Eating the Universe. Food in Art
28 Nov 2009 - 28 Feb 2010
untitled, 2007
sugar, cart, 102 x 545 x 485 cm
installation view Haus am Waldsee, Berlin 2007
photo: Bernd Borchardt
28 November 2009 — 28 February 2010
Opening: 27.11.2009, 8 p.m.
Eat Art, a term coined by Daniel Spoerri for art made with and involving food, has its institutionalized origins in Düsseldorf. Two years after opening his restaurant at the Burgplatz, the Swiss artist founded the Eat Art Gallery in 1970 and inspired numerous artists to produce various editions made of edible materials and food wastes. The exhibition “Eating the Universe” — a title created in the 1970's by Peter Kubelka, former professor for Film and Cooking at the Frankfurt Städelschule, for a TV-show about cooking as an artistic genre — takes generous stock of the phenomena from today's perspective and traces the original character of eat art from its origins until today.
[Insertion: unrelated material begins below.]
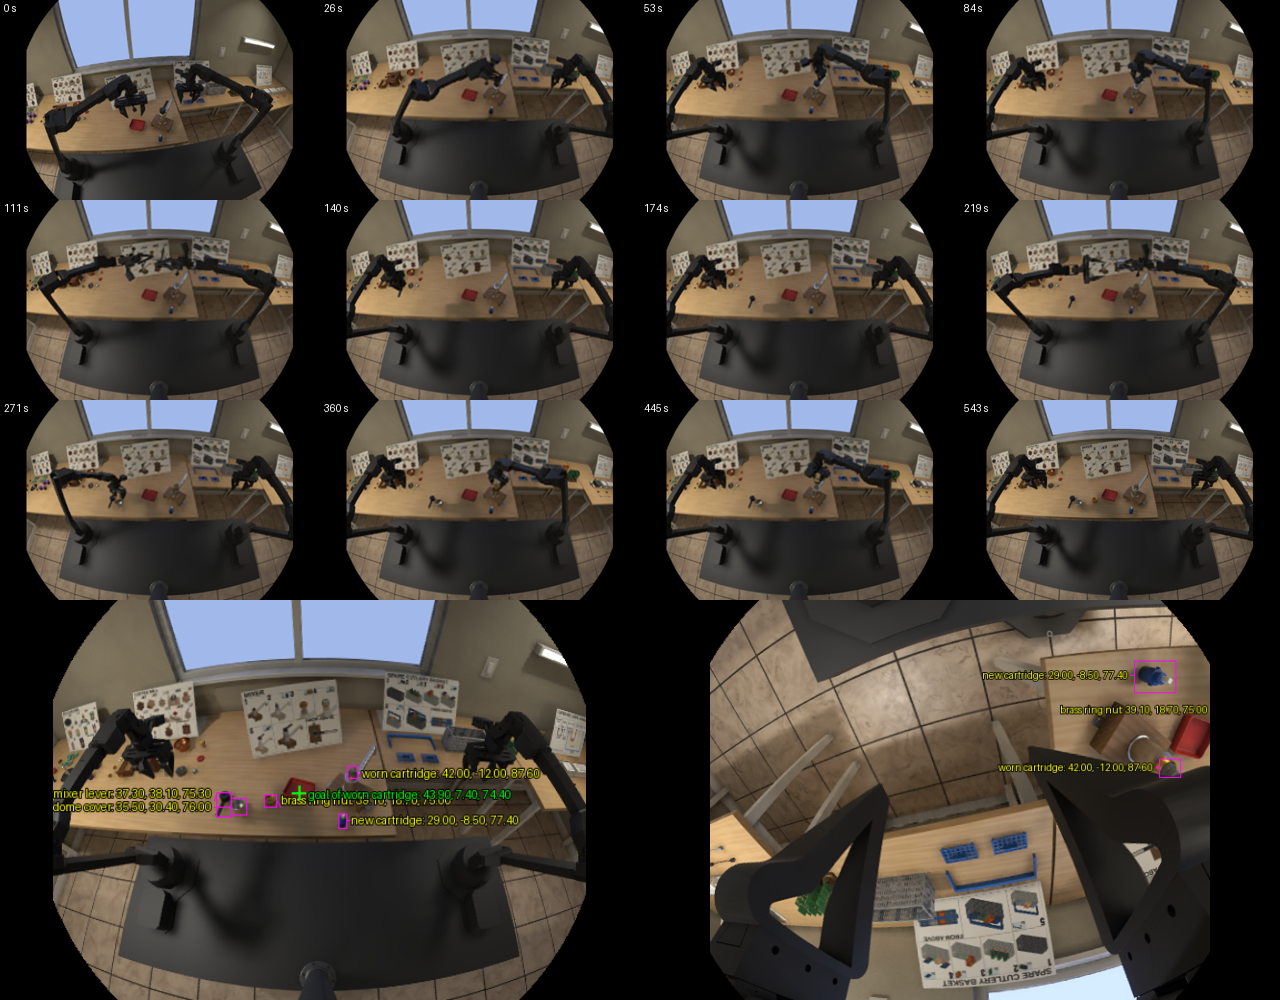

The exhibition demonstrates the continuing great attraction of the topic of food as a fundamental interface of art and life and its enormous relevance until the present day, especially against the backdrop of issues such as affluence and hunger, the anti-consumerism and anti-globalization movements, modern dietetics and cooking shows, health crazes and fast food.
The exhibit is structured into two sections. Based on select seminal works by Daniel Spoerri, as well as some of the most important multiples created for the Eat Art Gallery, the small historical part of the exhibition traces the origins of Eat Art and presents a reconstruction of the gallery and its activities. The main part of the exhibition features a wide range of more recent work dealing with the use of edible materials. They include sculptural takes on the aesthetic materiality of food, work that tests the boundaries of good taste and revulsion or that breeds organisms under the conditions of industrial food production. The kitchen as a creative and social production site is just as much an issue as the media impact and marketability of gastronomical performances. Some works reflects the behavioral patterns of our affluent society, consumer culture and corporeality, as well as ideals of beauty and eating disorders, other pieces play with the surreal, cryptic or grotesque aspects of the way we handle food in our everyday lives. The exhibit includes important international loans, as well as objects and performances developed especially for the project by selected artists.
List of Participating Artists:
Sonja Alhäuser, Arman, BBB Johannes Deimling, Christine Bernhard, Joseph Beuys, Michel Blazy, John Bock, Paul McCarthy, César, Arpad Dobriban, Dustin Ericksen/Mike Rogers, Lili Fischer, Thomas Feuerstein, Anya Gallacio, Carsten Höller, Christian Jankowski, Bernd Jansen, Elke Krystufek, Peter Kubelka, Richard Lindner, Gordon Matta-Clark, Antoni Miralda und Dorothee Selz, Tony Morgan, L.A. Raeven, Thomas Rentmeister, Zeger Reyers, Philip Ross, Dieter Roth, Mika Rottenberg, Judith Samen, Shimabuku, Daniel Spoerri, Jana Sterbak, André Thomkins, Rikrit Tiravanija, Günther Uecker, Ben Vautier, Andreas Wegner, Günther Weseler
The exhibition is accompanied by a catalogue published at Dumont Publishing House with essays by Christiane Boje, Renate Buschmann, Beate Ermacora, Ulrike Groos, Magdalena Holzhey, Elke Krasny und Nikolai Wojtko sowie Künstlertexten von Sylvette Babin, Jörg van den Berg, Elodie Evers, Gerrit Gohlke, Roland Groenenboom, Thomas Hirsch, Magdalena Holzhey, Eva M. Kobler, Michael Krajewski, Harald Lemke, Johannes Meinhardt, Francis Outred, Philip Ross, Dietmar Rübel, Andreas Schlaegel und Henning Weidemann. Ca. 300 pages with numerous color plates.
The exhibition will be presented in the Gallery of the Taxipalais Innsbruck from April 24th until July 4th, 2010 and at the Kunstmuseum Stuttgart from September 18th, 2010 until January 9th, 2011.